Monday, Apr. 11, 1988

Panama The General Strikes Back

By John Greenwald

Every year around this time, the spring skies over Panama darken regularly with rumors of rain. A few drops usually fall, but the downpour that would ease the stifling 90 degrees heat never comes. To frustrated Panamanians, the weather this year provides a striking parallel to the political crisis that grips their country. Just as they long for rain, citizens yearn for the departure of General Manuel Antonio Noriega. But while Noriega faces a relentless combination of economic woes and widespread unrest, he still clings to power. Like the seemingly imminent rain, he stubbornly refuses to fall.

The general did far more than simply hang on last week. In a show of force, his troops manhandled selected opposition leaders and foreign journalists. Within days, a Washington-backed general strike began to crumble, easing the pressure on Noriega to leave and making it clear to all that he remained in charge. Conceded Elliott Abrams, Assistant Secretary of State for Inter- American Affairs and chief architect of the White House campaign to oust Noriega: "I guessed wrong. I thought he'd be gone by now."

As tensions mounted, White House Spokesman Marlin Fitzwater implied that the U.S. was reviewing its military options to oust Noriega. Washington announced it would dispatch 1,300 additional troops to Panama this week to bolster security for American facilities and citizens along the Panama Canal. The force will complement a 10,000-troop garrison stationed at U.S. Southern Command headquarters in Panama. But Wayne Smith, a U.S. diplomat in Latin America from 1979 to 1982 and now a senior fellow at the Johns Hopkins University School of Advanced International Studies, warned against using U.S. force to topple the general. Said he: "I can't think of anything more counterproductive than an American intervention in Panama."

Noriega showed his defiance throughout the week. Hours after his troops arrested and beat protesters at a Panama City rally, soldiers and police burst into the lobby of the Marriott Caesar Park Hotel and seized 20 opposition leaders, who had scheduled a news conference, and twelve foreign journalists, including five Americans. Many were beaten as they were led away.
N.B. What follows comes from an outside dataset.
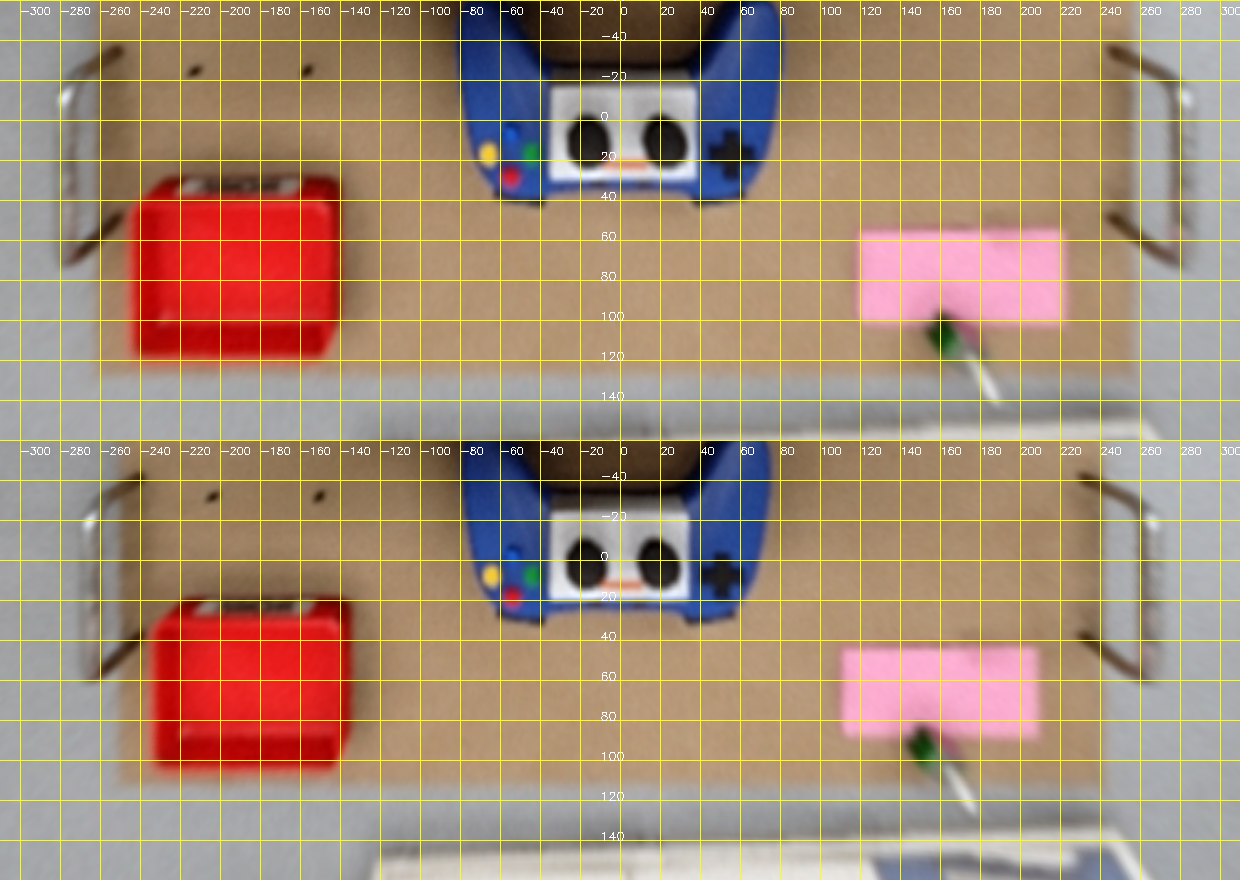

Ignoring Roman Catholic Church leaders who urged him to resign, Noriega later told a conference of delegates from Latin American and Caribbean countries that he and the region were victims of U.S. aggression.

Panama's three largest supermarket chains helped Noriega's cause by bowing to government pressure and reopening stores that had been shut for ten days by the general strike. Meanwhile, several U.S. companies, including Texaco and Eastern Air Lines, paid nearly $3 million in taxes and fees to Panama's cash- starved treasury. The firms said the payments were part of the normal course of business. The money temporarily relieved a financial squeeze that had grown severe since Washington froze some $50 million in Panamanian funds in the U.S last month. To prevent companies from easing Noriega's fiscal woes any further, the Administration belatedly asked U.S. firms to put future payments into an escrow account.

Administration officials now fear that what they expected to be a textbook study in swiftly dislodging a tyrant will turn into a bloody, drawn-out struggle. "The assumption was that despite all his defects, he cared about the welfare of Panama," says a State Department official. "Well, Noriega cares exclusively about Noriega, and he will use every means at his disposal to hold on."

Though Noriega quelled a mutiny within the 16,000-member Panama Defense Forces last month, U.S. policymakers wistfully hope that some of the general's comrades will try again. "Only Noriega's guys can quickly put things right," says a U.S. official. Waiting for another coup, however, may prove to be just as frustrating as waiting for those April showers.